Beta cells: cells in the pancreas that produce and release insulin.
Insulin response: the dance of insulin and glucose:
- You eat something; glucose enters your bloodstream.
- Beta cells do two things (in this process):
- Release their stored insulin to handle current glucose needs.
- Ramp up insulin production for future glucose needs.
- Glucose goes down.
- Beta cells respond by reversing course – they:
- Slow or stop releasing their stored insulin.
- Ramp down insulin production.
And so it goes – up, down, up, down…
Why We Need a Type 1 Diabetes Breakthrough
The beta cells are attacked, damaged, and often destroyed, usually by the diabetic’s own immune system. Without enough (or in some cases, any) beta cells, there isn’t enough insulin to handle the normal ebb and flow of glucose. And even when the diabetic takes insulin, it’s impossible to have the same subtle, nuanced, and well-timed response the body does.

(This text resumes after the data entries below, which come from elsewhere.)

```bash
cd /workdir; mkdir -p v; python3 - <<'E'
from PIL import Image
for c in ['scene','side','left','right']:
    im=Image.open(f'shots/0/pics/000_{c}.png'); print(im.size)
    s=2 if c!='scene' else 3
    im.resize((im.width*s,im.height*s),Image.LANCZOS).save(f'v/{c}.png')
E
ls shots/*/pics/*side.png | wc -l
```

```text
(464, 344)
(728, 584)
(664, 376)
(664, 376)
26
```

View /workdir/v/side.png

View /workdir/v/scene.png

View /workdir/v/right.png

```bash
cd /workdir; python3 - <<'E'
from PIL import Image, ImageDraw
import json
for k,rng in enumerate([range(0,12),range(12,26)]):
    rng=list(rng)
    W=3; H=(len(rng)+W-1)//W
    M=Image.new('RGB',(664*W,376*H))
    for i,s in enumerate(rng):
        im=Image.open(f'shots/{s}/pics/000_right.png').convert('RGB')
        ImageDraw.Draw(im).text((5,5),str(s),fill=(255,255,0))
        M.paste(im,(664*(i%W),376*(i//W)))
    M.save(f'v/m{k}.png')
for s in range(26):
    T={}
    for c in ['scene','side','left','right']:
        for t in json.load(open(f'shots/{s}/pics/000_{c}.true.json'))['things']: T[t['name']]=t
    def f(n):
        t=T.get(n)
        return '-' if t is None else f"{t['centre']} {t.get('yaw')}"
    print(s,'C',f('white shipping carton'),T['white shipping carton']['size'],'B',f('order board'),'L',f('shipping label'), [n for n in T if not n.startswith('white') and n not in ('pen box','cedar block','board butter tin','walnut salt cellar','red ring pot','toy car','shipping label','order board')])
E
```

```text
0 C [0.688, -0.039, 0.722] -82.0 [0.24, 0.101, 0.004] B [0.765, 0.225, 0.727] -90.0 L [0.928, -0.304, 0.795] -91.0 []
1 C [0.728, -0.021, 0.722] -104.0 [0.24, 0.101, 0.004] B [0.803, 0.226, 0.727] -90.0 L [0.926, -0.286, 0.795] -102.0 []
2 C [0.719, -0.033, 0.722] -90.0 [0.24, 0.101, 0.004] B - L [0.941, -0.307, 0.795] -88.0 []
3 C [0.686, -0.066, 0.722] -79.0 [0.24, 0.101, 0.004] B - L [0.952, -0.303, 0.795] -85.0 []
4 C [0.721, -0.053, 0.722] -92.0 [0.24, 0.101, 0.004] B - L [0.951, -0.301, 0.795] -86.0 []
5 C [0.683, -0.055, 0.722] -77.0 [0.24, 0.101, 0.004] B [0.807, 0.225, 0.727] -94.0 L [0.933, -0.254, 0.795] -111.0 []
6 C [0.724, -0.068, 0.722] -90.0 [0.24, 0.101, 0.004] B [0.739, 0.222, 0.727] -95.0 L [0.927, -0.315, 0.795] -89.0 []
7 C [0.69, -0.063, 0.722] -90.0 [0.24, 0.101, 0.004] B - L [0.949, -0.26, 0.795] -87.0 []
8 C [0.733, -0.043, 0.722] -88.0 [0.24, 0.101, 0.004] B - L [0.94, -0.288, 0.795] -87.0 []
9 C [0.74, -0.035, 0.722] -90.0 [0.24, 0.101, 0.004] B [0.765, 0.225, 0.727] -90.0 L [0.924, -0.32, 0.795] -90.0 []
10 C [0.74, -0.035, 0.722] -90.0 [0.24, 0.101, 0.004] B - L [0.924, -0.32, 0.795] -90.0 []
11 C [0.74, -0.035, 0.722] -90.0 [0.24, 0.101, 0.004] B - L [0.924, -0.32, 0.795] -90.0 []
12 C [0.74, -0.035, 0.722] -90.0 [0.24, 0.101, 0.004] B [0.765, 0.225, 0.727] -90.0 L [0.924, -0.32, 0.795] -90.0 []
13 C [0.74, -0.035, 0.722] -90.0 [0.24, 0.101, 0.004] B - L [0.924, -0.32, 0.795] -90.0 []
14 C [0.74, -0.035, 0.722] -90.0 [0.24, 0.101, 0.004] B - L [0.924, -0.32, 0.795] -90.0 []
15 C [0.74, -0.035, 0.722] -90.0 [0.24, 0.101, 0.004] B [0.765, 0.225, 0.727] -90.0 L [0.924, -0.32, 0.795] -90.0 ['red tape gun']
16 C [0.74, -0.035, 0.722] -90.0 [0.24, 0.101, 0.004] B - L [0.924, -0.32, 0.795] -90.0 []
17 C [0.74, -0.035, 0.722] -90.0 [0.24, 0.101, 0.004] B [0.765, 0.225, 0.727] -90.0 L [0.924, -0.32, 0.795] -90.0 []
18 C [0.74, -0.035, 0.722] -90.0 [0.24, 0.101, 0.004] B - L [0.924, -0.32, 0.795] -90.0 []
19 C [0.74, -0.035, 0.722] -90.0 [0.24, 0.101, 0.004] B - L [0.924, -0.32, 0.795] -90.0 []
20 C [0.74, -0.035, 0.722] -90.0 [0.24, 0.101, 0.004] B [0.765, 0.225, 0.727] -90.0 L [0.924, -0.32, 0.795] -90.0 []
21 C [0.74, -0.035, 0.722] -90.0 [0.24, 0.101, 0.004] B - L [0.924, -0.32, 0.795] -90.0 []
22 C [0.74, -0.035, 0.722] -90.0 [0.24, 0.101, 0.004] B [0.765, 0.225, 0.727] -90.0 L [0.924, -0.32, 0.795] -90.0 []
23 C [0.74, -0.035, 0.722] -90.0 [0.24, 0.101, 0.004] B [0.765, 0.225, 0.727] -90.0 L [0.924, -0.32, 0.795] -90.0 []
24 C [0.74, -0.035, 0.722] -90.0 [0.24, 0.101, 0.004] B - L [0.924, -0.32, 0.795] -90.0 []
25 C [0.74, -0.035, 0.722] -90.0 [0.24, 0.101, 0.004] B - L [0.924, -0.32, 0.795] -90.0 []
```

And Now We Have a Type 1 Diabetes Breakthrough
And it’s a doozy. This is the first part of a two-pronged approach to restoring beta cells to the diabetic’s own body.
This part involved developing a substance to use as a substrate that can be seeded with healthy beta cells from a donor. And it needed to be able to pass the body’s immune system (so the immune system wouldn’t attack it). And they did it!
In tests on mice, the substrate (seeded with healthy beta cells) stood up to the host’s immune system. And the mice started pumping out their own insulin. Their glucose normalized, and their survival improved!
Next step: developing the immune-resistant beta cells themselves.